To distract them, she let them watch cartoons on a phone. Her husband got his pistol. Her daughter and son-in-law were there as well, waiting for the military to get there.
“We felt like we were abandoned,” she said. “Where is the army?”
Bullets and grenades were flying everywhere, Balacasan said. When the Hamas team began to scatter, Balacasan and the others split up to hunt them down.
Looking for a better vantage point, Balacasan climbed to the roof of his parents’ house. It was on the last row of houses before the security fence and he could see everything.
“It was a very good position because I controlled not all, but a lot of the view of the fence, all the roads, inside the kibbutz, outside the kibbutz,” he said.
“And I kept shooting all the time.”
Six Israeli soldiers finally arrived in the afternoon, he said. “The army joined us and helped us to kill them,” he said.
A half-hour later, another dozen soldiers got there. By the time the fighting was done, three locals were dead, including a security officer, Maj. Ofir Erez.
The bodies of 15 Hamas fighters were recovered on the kibbutz. Some were carrying maps of Sufa, Balacasan said.
“They knew what they were doing but we the residents managed to destroy their plans,” he said.

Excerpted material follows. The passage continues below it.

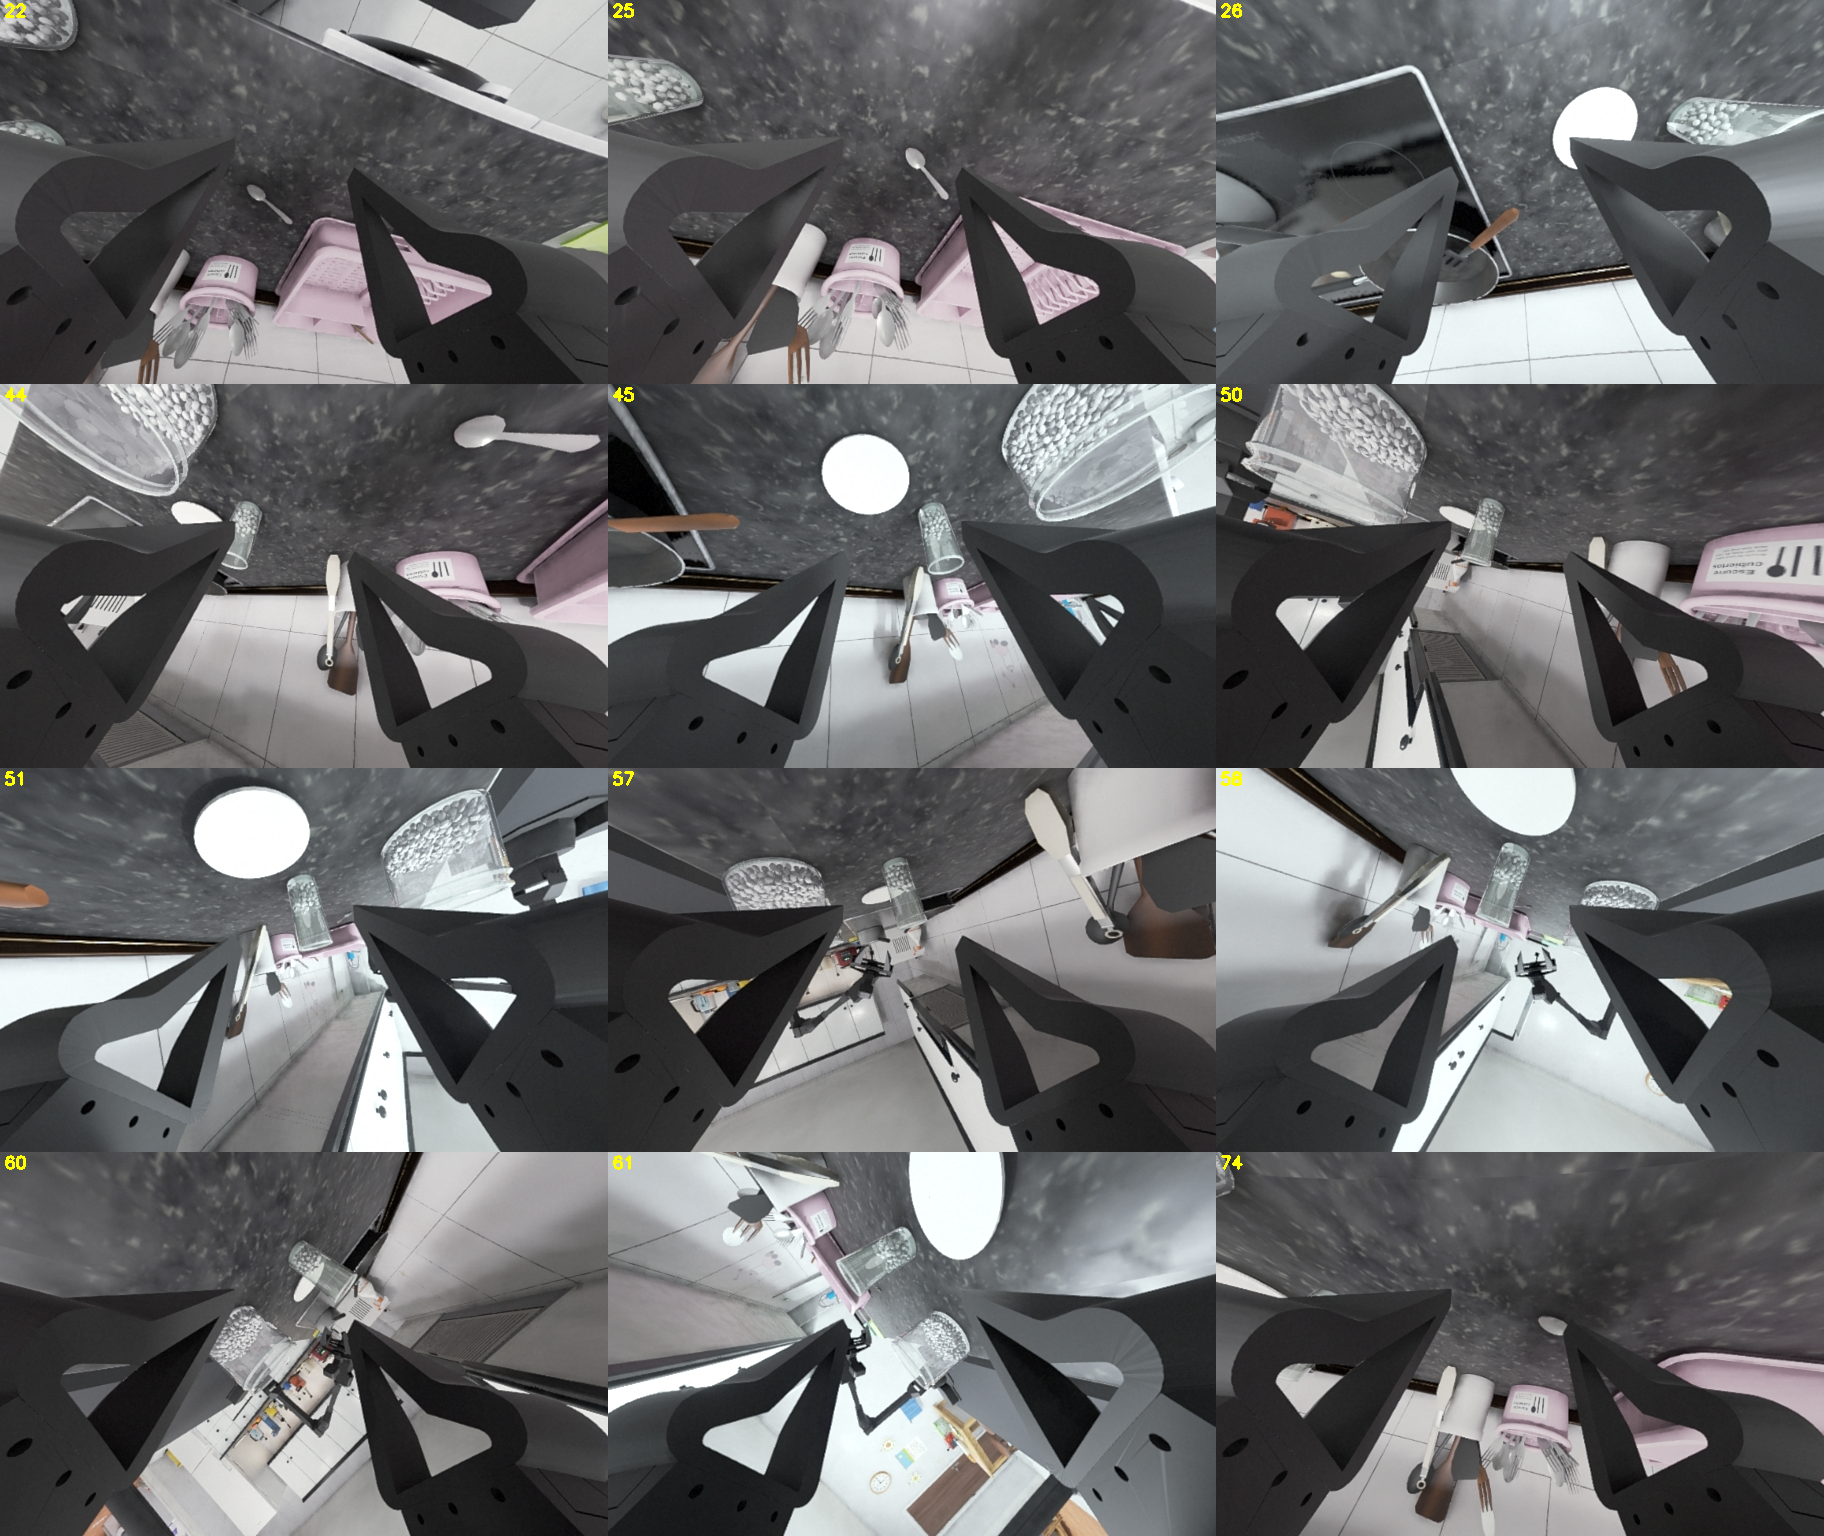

Oded Ailam, a former director of counterterrorism at the Mossad intelligence agency, was not impressed with what he saw in the videos.
Although these were the supposed to be elite forces of Hamas, they showed little tactical skill, he said.
They moved like they were taking a “walk in the park,” he said. They looked more like gang members than soldiers, he said.
“These are amateurs,” he said.
They were also poorly equipped, he said, using Second World War-era weapons that can be seen in the video misfiring.
He said he believed Hamas leaders did not predict their gunmen would break through the border so easily and were unprepared when they did.
“They focused all of their efforts and their tactics and their planning to get in,” said Ailam, who spent 24 years in the Mossad, much of it focused on Hamas.
“And once they were inside, I don’t think they had a good plan,” he said. “I don’t think it was even pre-planned that they would massacre on that scale. I think it was an outcome of the surprise and the euphoria.”
Sufa is now a ghost town, its banana and mango trees untended.
Residents were evacuated to a hotel in Eliat, the resort city on the Gulf of Aqaba that some call the Las Vegas of Israel.
In the lobby, they sat together, trying to make sense of what they went through and what was next.
Handelman began to shake as she recounted the attack. A children’s book author, she didn’t know if she would ever go back.
There are bullet holes all over her walls. A man died in her living room.
“I’m not sure what I’m going to do,” she said. “I don’t know how the world can understand what we feel.”